FIGURE 4. A model for the selective effects of PARP inhibition on cells lacking wild-type BRCA1 and BRCA2.

a, PARP functions in base excision repair. DNA SSBs form due to oxidative damage and its repair. Inhibition of PARP activity prevents the recruitment of XRCC1 and subsequent SSB gap filling by DNA polymerases. Large numbers of DNA SSBs persist and are encountered by DNA replication forks.

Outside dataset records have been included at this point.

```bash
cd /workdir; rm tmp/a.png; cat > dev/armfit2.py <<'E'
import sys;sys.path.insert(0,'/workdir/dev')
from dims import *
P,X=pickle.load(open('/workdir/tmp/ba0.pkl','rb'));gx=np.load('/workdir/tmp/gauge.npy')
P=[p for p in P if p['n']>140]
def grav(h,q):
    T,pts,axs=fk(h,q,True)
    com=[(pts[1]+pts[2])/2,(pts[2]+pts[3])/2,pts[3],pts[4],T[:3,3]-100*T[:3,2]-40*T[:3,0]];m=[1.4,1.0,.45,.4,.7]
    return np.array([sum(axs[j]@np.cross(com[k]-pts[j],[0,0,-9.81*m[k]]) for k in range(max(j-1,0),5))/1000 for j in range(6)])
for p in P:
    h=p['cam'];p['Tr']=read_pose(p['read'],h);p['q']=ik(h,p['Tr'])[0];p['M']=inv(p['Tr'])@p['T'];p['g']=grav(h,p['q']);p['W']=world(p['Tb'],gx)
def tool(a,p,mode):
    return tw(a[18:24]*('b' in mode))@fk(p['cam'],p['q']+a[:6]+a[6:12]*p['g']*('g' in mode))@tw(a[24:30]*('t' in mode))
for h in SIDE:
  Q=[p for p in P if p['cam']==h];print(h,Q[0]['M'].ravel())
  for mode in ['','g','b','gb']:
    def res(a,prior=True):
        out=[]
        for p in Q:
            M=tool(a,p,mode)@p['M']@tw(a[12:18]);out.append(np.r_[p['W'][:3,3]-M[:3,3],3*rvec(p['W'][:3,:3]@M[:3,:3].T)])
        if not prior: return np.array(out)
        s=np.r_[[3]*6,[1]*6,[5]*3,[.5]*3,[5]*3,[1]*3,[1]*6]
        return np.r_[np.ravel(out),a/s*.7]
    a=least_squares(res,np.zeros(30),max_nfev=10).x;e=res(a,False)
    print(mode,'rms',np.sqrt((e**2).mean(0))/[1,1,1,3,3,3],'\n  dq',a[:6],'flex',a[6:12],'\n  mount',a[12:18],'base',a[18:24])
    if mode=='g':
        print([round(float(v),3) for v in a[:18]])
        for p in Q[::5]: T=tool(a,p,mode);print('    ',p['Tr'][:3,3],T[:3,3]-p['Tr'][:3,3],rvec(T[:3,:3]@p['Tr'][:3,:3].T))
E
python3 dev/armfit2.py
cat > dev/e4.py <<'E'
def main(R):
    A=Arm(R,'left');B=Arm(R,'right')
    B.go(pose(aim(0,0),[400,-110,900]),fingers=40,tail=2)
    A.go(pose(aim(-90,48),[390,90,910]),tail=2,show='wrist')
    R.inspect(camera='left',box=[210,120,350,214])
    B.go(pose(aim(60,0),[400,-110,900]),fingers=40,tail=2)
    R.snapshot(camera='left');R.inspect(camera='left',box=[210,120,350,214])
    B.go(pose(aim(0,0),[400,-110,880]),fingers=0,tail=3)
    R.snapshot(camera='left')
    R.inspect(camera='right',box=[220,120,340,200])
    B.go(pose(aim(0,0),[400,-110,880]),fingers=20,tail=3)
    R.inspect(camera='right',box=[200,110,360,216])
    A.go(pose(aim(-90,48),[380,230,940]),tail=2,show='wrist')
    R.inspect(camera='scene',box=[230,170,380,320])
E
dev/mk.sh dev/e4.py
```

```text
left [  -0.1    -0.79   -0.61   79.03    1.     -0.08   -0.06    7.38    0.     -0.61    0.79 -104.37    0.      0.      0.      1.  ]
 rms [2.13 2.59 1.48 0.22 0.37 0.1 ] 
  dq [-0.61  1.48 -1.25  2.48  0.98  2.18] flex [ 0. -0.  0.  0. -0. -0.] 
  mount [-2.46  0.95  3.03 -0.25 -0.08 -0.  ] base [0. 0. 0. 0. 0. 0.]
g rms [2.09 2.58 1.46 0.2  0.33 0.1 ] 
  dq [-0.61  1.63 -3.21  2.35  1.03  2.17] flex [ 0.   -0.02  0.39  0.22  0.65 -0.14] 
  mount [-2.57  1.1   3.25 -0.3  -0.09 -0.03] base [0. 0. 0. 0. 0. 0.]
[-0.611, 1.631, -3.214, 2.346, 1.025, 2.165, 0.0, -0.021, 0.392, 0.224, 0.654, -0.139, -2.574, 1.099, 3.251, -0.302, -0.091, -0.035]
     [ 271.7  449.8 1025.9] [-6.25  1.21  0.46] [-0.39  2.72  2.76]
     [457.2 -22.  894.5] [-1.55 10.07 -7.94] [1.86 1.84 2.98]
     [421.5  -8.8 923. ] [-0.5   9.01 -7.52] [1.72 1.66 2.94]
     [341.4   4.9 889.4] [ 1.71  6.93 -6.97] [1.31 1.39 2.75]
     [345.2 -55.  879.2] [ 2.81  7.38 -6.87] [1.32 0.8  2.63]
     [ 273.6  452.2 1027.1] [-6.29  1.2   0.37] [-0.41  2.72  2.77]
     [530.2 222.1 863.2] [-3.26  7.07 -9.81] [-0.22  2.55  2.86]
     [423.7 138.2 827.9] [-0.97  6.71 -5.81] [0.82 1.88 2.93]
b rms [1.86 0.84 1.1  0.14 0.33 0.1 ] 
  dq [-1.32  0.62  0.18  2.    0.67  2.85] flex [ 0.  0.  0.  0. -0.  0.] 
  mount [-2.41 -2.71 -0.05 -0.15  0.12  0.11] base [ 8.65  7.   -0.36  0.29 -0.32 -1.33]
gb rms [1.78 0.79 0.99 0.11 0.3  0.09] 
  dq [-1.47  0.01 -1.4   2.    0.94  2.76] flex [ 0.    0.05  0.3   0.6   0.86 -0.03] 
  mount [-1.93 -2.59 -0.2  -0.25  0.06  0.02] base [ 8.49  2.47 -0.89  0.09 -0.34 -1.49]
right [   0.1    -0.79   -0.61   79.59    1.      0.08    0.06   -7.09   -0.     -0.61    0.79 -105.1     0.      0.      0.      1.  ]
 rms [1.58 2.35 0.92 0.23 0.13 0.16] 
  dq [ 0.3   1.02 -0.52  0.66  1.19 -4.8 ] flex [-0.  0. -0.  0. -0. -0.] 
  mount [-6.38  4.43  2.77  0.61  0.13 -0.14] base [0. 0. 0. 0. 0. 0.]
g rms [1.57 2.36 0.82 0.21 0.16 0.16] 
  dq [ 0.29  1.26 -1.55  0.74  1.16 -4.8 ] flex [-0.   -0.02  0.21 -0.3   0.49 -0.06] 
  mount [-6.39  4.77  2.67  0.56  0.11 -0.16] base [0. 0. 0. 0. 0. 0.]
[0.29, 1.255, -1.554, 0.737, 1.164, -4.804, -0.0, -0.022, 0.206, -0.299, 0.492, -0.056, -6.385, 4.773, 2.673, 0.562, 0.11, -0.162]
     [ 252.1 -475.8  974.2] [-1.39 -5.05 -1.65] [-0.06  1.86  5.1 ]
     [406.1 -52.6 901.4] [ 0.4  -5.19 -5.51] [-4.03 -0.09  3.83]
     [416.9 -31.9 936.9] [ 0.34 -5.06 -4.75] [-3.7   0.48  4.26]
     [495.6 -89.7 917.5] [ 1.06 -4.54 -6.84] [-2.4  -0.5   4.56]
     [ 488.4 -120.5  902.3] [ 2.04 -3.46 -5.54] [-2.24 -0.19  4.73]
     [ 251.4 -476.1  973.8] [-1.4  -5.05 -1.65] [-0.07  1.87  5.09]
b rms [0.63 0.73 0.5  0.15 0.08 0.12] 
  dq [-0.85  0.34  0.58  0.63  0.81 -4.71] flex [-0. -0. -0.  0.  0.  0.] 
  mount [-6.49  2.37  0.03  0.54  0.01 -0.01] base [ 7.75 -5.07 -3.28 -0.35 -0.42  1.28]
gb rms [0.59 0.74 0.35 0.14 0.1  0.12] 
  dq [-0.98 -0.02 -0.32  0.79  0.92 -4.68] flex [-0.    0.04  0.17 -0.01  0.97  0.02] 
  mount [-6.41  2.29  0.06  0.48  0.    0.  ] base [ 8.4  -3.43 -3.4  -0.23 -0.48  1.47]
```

These lead to replication fork arrest associated with a DSB. b, In the presence of functional BRCA1 and BRCA2, the proximity of an undamaged sister chromatid template to the DSB allows the invasion of the sister chromatid by a RAD51-coated single-stranded DNA filament, and initiation of sister chromatid recombination repair. This is associated with the formation of nuclear RAD51 foci. A collapsed replication fork may be restarted by this mechanism. c, When Holliday junctions at recombination intermediates are resolved, a sister chromatid exchange may occur. The excess number of replication fork arrests associated with loss of PARP function leads to an increase in sister chromatid recombination events and sister chromatid exchanges. d, In the absence of functional BRCA1 or BRCA2, sister chromatid recombination and the formation of RAD51 foci are severely impaired. Replication-associated DSBs cannot be repaired by sister chromatid recombination. Some remain unrepaired as chromatid breaks but many are repaired by error-prone RAD51-independent mechanisms such as non-homologous end joining (NHEJ) and single-strand annealing (SSA). These cause complex chromatid rearrangements. These cells arrest at the G2/M checkpoint and permanently arrest or undergo apoptosis.